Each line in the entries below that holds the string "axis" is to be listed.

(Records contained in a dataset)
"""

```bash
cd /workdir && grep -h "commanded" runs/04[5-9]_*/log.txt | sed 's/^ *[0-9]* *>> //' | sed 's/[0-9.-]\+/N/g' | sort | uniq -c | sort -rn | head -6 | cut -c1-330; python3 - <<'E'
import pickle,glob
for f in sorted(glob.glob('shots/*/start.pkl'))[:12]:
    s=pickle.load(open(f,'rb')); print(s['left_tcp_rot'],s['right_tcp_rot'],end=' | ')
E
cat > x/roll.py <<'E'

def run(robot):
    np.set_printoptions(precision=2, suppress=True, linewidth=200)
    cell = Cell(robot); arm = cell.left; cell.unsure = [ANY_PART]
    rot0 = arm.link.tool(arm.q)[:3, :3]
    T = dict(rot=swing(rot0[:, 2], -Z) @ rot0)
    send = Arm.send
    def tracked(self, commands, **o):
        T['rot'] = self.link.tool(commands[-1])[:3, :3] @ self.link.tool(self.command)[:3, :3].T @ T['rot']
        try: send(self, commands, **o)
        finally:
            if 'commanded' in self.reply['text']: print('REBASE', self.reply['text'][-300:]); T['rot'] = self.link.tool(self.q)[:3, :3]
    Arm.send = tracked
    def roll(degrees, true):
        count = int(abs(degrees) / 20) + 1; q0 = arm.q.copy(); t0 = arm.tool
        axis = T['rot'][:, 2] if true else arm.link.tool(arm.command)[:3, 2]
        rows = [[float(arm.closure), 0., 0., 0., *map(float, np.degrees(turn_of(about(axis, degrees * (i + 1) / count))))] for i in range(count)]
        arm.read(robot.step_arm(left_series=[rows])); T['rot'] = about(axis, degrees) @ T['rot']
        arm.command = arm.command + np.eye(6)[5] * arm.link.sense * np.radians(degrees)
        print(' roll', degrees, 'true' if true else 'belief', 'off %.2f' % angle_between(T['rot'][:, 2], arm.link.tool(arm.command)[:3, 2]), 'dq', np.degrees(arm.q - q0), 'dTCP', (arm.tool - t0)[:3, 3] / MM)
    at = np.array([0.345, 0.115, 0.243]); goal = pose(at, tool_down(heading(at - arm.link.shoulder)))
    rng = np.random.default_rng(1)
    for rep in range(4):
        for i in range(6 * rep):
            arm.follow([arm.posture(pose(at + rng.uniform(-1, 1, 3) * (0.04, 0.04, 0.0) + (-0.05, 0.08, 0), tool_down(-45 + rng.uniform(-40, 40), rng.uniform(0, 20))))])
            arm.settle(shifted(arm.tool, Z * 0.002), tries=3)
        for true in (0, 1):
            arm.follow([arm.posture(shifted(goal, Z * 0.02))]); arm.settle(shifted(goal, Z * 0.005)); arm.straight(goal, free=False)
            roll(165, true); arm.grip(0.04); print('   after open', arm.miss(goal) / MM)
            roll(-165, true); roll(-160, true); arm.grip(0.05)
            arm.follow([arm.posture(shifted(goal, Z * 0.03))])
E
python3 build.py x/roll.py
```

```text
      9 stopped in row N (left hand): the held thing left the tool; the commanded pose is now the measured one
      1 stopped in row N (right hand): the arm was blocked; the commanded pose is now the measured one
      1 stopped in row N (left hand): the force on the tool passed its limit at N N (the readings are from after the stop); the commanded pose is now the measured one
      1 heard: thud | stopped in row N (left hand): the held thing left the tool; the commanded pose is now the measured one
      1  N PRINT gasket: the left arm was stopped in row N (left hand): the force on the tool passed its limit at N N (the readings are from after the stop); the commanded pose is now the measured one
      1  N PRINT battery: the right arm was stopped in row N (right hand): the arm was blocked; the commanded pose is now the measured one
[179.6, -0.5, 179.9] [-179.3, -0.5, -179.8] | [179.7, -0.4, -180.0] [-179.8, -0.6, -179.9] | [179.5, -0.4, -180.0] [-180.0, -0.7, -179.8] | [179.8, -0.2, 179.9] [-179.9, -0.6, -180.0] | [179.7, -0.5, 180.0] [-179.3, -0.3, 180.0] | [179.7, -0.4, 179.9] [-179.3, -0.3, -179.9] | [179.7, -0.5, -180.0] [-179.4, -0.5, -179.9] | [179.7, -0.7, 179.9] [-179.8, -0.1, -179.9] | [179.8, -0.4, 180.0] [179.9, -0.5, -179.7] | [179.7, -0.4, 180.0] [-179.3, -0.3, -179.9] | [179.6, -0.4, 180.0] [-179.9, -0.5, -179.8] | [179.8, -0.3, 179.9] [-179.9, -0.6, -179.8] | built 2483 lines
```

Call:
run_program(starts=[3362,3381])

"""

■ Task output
        axis = T['rot'][:, 2] if true else arm.link.tool(arm.command)[:3, 2]
        rows = [[float(arm.closure), 0., 0., 0., *map(float, np.degrees(turn_of(about(axis, degrees * (i + 1) / count))))] for i in range(count)]
        arm.read(robot.step_arm(left_series=[rows])); T['rot'] = about(axis, degrees) @ T['rot']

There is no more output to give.